Nu heeft het college de schending gebaseerd op een periode na bijstandsverlening

Kim Brummans, jurist en vakredacteur Participatiewet bij Wolters Kluwer Schulinck

Zwijgrecht

De rechtbank Midden-Nederland gaf haar gelijk. Het college heeft de boete in het bijzonder gebaseerd op de verklaring die de vrouw op 22 mei aflegde. Omdat zij toen niet van tevoren is gewezen op haar zwijgrecht, mag deze verklaring niet worden gebruikt als bewijs, beredeneerde de rechter. Volgens het college was de boete echter helemaal niet gebaseerd op de verklaring van de vrouw op 22 mei, en ging daarom in hoger beroep.

Geen schending

De Centrale Raad van Beroep (CRvB) geeft net als de rechtbank de vrouw gelijk, maar kiest een andere weg, licht Kim Brummans toe. Zij is jurist en vakredacteur Participatiewet bij Wolters Kluwer Schulinck. ‘De CRvB zegt eigenlijk tegen het college: jullie hebben vanwege het schenden van de inlichtingenverplichting een boete opgelegd. Dit omdat de vrouw geen gehoor gaf aan de brieven die de gemeente in juni en juli 2018 naar haar stuurde. Maar de vrouw kreeg op dat moment geen bijstand meer’, vertelt Brummans.

Grondslag

Bij het opleggen van een boete moeten gemeenten dus goed kijken op welke grondslag zij dat doen, verklaart Brummans. Hoewel de jurist wel begrijpt dat het kan leiden tot misverstanden. ‘In principe is de Participatiewet hier helder over: ook ná het stopzetten van een bijstandsuitkering mag een gemeente van een inwoner verlangen dat hij of zij bepaalde informatie levert die van belang kan zijn voor het recht op bijstand.
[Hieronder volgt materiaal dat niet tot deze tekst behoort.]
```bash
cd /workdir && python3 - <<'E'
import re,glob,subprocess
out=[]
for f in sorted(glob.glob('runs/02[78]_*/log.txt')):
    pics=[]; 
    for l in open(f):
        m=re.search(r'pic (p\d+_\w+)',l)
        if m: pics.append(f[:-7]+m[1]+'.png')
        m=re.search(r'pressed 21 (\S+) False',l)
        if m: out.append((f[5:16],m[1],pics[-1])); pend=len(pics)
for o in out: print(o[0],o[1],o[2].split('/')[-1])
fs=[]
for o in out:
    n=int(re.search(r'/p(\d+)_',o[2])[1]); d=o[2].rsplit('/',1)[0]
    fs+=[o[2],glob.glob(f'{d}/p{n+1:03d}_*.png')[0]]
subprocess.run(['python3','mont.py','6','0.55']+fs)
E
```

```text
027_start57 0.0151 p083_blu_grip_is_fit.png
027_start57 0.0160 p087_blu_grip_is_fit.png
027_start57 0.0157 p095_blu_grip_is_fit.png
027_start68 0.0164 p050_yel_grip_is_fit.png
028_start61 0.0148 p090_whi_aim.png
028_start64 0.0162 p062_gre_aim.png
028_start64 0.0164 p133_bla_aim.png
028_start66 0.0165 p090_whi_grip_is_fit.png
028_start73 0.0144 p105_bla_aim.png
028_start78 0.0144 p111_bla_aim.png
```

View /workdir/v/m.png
En die brieven van juni en juli gaan natuurlijk wel over de periode dat de vrouw bijstand kreeg.’

Bewijs

De burger moet dus wel meewerken, maar als hij of zij dat niet doet, kan op dat enkele feit geen boete worden opgelegd. Brummans: Voor een invordering moet de gemeente de schending van de inlichtingenverplichting aannemelijk maken. En voor het opleggen van een boete, moet de schending worden bewezen. Als de gemeente dit kon bewijzen had ze de boete moeten opleggen voor het niet melden van haar werkzaamheden in de muziekwereld. Dat waren namelijk ‘op geld waardeerbare activiteitentijdens de bijstandsperiode. Nu heeft het college de schending gebaseerd op een periode na bijstandsverlening.

Reacties: 1

U moet ingelogd zijn om een reactie te kunnen plaatsen.

Hielco Wiersma
De Gemeente moet simpel bewijzen dat de gedaagde ten onrechte bijstand heeft ontvangen door het feit dat in de desbetreffende bijstandsperiode ook nog ander betaald werk werd verricht en die inkomsten voor de Gemeente zijn verzwegen.
Vervolgens kan op basis van die informatie en via een nieuwe invorderingsprocedure (dus voor de tweede keer) alsnog bijstand worden teruggevorderd.
Wél volhouden Gemeente want voor deze situatie is bijstandsverlening helemaal niet bedoeld !!!!.